Day Twenty-Five: Code Chronicle
include("Utils.jl")
using .Utils
input = get_example(2024,25)
input = [string(i) for i in mapreduce(permutedims, vcat, split.(input,""))]
35×5 Matrix{String}:
"#" "#" "#" "#" "#"
"." "#" "#" "#" "#"
"." "#" "#" "#" "#"
"." "#" "#" "#" "#"
"." "#" "." "#" "."
"." "#" "." "." "."
"." "." "." "." "."
"#" "#" "#" "#" "#"
"#" "#" "." "#" "#"
"." "#" "." "#" "#"
"." "." "." "#" "#"
"." "." "." "#" "."
"." "." "." "#" "."
⋮
"#" "." "#" "." "."
"#" "#" "#" "." "."
"#" "#" "#" "." "#"
"#" "#" "#" "." "#"
"#" "#" "#" "#" "#"
"." "." "." "." "."
"." "." "." "." "."
"." "." "." "." "."
"#" "." "." "." "."
"#" "." "#" "." "."
"#" "." "#" "." "#"
"#" "#" "#" "#" "#"
Part One#
Much to my relief, the 25th day of the Advent of Code was short and sweet! The input consists of schematics with lock (a slice of the input matrix that starts with a row of all #
and ends with a row of all .
) and keys (starts with .
and ends with #
). So a key may look like this:
#####
.####
.####
.####
.#.#.
.#...
.....
and a lock may look like this:
.....
#....
#....
#...#
#.#.#
#.###
#####
A lock can only fit into a key if none of the #
values overlap when the matrix of the key is overlaid on the matrix of the lock. We have to determine the number of unique pairs of locks and keys that would fit each other.

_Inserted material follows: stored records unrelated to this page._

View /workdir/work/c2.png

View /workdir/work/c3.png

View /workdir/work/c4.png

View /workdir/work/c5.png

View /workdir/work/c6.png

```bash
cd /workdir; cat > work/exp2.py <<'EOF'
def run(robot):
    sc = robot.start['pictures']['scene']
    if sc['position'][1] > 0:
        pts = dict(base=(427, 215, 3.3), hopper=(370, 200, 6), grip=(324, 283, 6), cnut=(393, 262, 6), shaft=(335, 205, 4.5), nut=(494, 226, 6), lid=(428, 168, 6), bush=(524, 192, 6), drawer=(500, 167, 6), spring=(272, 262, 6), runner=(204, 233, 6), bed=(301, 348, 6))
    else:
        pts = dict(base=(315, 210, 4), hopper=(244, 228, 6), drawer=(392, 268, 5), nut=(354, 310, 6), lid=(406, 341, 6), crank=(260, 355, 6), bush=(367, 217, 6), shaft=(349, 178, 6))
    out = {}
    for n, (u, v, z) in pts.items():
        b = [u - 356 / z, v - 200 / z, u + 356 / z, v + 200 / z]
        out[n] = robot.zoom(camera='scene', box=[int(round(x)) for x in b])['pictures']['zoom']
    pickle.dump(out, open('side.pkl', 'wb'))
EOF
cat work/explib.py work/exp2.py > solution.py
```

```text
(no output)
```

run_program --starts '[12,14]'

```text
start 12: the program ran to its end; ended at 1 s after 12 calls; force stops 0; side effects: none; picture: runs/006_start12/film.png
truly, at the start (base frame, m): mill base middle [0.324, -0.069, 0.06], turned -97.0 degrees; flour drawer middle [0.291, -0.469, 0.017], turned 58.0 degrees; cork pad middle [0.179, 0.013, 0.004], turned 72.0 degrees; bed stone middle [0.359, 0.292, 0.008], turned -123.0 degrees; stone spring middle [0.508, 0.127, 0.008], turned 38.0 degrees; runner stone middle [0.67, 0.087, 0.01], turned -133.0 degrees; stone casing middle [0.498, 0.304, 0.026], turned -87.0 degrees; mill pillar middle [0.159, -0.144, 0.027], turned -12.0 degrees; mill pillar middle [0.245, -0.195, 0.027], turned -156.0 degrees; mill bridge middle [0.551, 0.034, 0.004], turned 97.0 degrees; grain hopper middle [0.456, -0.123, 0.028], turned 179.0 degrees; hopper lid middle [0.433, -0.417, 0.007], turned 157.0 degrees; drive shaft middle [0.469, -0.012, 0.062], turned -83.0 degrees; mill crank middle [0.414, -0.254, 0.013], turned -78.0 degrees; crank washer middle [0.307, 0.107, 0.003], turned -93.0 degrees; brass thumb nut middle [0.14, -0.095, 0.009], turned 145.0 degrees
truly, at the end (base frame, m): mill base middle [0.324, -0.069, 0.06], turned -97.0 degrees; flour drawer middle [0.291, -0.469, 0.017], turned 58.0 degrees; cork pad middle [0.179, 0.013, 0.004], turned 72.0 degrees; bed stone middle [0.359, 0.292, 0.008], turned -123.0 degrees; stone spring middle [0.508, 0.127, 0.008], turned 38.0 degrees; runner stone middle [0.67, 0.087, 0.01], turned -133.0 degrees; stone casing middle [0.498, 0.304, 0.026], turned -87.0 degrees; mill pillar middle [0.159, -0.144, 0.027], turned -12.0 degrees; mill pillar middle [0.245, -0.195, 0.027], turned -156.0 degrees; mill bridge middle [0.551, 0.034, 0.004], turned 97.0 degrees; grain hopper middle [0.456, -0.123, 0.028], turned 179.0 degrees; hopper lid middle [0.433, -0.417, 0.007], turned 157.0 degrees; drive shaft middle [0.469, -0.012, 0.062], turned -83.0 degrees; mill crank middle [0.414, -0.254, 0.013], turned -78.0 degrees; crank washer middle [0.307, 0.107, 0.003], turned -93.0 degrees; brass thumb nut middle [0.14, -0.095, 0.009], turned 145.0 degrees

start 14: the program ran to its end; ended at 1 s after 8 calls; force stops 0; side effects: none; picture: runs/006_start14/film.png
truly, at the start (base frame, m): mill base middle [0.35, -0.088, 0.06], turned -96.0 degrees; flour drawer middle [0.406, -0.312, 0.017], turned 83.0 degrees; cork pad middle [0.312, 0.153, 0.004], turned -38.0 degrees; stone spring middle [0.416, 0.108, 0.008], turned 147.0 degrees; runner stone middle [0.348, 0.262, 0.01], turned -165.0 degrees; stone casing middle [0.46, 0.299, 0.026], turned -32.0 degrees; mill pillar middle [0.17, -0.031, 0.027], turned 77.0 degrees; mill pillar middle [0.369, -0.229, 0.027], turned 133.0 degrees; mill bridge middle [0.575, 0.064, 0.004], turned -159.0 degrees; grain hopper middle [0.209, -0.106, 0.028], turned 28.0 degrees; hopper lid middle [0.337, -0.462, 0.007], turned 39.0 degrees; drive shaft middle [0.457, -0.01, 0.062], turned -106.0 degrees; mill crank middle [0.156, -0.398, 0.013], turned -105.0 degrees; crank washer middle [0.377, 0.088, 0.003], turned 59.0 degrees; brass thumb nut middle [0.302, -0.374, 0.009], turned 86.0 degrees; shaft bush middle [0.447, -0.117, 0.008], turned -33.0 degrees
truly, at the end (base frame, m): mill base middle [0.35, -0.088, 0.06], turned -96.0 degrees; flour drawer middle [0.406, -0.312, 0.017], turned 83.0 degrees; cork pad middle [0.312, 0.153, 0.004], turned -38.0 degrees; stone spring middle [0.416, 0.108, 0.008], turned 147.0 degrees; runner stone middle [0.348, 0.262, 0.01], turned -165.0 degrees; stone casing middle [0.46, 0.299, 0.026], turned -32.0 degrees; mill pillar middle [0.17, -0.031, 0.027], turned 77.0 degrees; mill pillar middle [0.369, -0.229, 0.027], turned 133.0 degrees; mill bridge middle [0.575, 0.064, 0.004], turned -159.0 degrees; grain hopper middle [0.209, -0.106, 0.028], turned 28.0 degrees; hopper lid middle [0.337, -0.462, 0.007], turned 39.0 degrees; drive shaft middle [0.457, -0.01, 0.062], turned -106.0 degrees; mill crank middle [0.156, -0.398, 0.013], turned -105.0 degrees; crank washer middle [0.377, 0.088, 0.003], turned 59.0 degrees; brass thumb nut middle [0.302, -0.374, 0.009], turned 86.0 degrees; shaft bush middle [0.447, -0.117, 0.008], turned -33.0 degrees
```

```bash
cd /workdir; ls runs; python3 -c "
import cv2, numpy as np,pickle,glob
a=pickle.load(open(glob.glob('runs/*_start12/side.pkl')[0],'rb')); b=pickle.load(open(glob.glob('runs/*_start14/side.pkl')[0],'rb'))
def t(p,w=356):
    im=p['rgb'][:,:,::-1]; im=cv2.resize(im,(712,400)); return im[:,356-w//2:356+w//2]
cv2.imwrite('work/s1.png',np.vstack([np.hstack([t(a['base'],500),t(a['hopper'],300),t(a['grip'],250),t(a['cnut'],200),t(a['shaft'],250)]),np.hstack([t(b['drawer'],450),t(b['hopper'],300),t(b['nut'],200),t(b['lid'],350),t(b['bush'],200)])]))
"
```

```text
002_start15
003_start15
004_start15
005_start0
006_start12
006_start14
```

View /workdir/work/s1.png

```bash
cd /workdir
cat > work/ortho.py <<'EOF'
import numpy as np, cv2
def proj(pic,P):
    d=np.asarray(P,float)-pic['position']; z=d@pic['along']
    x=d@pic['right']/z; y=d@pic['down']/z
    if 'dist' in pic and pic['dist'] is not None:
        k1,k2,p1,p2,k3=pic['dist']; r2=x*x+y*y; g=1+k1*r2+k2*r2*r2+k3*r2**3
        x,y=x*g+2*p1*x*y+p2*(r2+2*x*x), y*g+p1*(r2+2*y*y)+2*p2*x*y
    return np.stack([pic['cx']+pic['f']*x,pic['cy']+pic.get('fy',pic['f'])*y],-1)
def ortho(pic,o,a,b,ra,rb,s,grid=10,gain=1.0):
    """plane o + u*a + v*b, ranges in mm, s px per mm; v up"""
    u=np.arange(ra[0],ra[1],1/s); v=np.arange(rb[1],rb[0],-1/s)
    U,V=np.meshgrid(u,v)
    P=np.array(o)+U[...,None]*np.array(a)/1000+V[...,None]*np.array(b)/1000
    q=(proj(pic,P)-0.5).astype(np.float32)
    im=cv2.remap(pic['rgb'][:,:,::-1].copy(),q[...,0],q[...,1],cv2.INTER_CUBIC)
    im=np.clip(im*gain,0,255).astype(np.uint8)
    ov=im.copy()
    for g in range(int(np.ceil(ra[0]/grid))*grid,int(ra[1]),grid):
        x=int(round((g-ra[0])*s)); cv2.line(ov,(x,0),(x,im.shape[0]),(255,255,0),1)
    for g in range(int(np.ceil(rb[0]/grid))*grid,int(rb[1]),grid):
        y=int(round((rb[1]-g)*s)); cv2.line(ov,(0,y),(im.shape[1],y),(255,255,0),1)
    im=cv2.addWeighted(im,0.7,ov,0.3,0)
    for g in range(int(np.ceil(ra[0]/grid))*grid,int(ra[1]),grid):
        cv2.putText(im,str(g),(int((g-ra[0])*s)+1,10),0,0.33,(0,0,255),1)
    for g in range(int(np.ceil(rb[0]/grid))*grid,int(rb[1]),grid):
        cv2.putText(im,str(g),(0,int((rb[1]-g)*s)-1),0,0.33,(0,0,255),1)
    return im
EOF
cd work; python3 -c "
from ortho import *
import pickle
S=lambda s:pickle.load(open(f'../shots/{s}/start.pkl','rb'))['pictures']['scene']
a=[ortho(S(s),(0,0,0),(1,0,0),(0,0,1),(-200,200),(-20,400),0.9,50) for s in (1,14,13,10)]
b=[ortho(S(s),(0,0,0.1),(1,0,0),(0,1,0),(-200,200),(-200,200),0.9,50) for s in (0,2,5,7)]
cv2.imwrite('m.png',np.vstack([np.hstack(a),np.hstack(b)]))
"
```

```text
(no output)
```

To solve this, I first split up my input into locks and keys:
keys_and_locks = [input[i:i+6,:] for i in 1:7:size(input)[1]]
my_keys = [x for x in keys_and_locks if all(x[1:1,1:5] .== "#")]
my_locks = [x for x in keys_and_locks if all(x[7:7,1:5] .== "#")]
Then, I wrote a function that would test if a key fit into a given lock by calculating how many #
symbols were in each column, and added those together for each lock and key. If any values summed to more than five, the combination was invalid!
function test_fit(my_key, my_lock)
key_heights = [sum(my_key[2:7,i] .== "#") for i in 1:5]
lock_heights = [sum(my_lock[1:6,i] .== "#") for i in 1:5]
return all((key_heights .+ lock_heights) .<= 5)
end
Finally, I wrote a nested for loop to test all of the locks and keys. And I got my answer!
counter = 0
for my_key in my_keys
for my_lock in my_locks
if test_fit(my_key, my_lock)
global counter = counter + 1
end
end
end
println(counter)
3
Part Two#
There was no part two for this problem!
Closing thoughts#
I had a wonderful time doing the Advent of Code this year (as opposed to 2022, when I became quite sick in early December and realized I was skipping out on desperately needed sleep just to try to score meaningless leaderboard points)! I really struggled with some of these problems, but struggling with them was good–I learned a lot in the process (and I certainly learned more than the folks who just fed the problems into an LLM repeatedly until they got an answer)! I’m not sure I’ll do it again next year–just having gone all the way through a full AoC was quite taxing, but thank you all for following along! Happy holidays!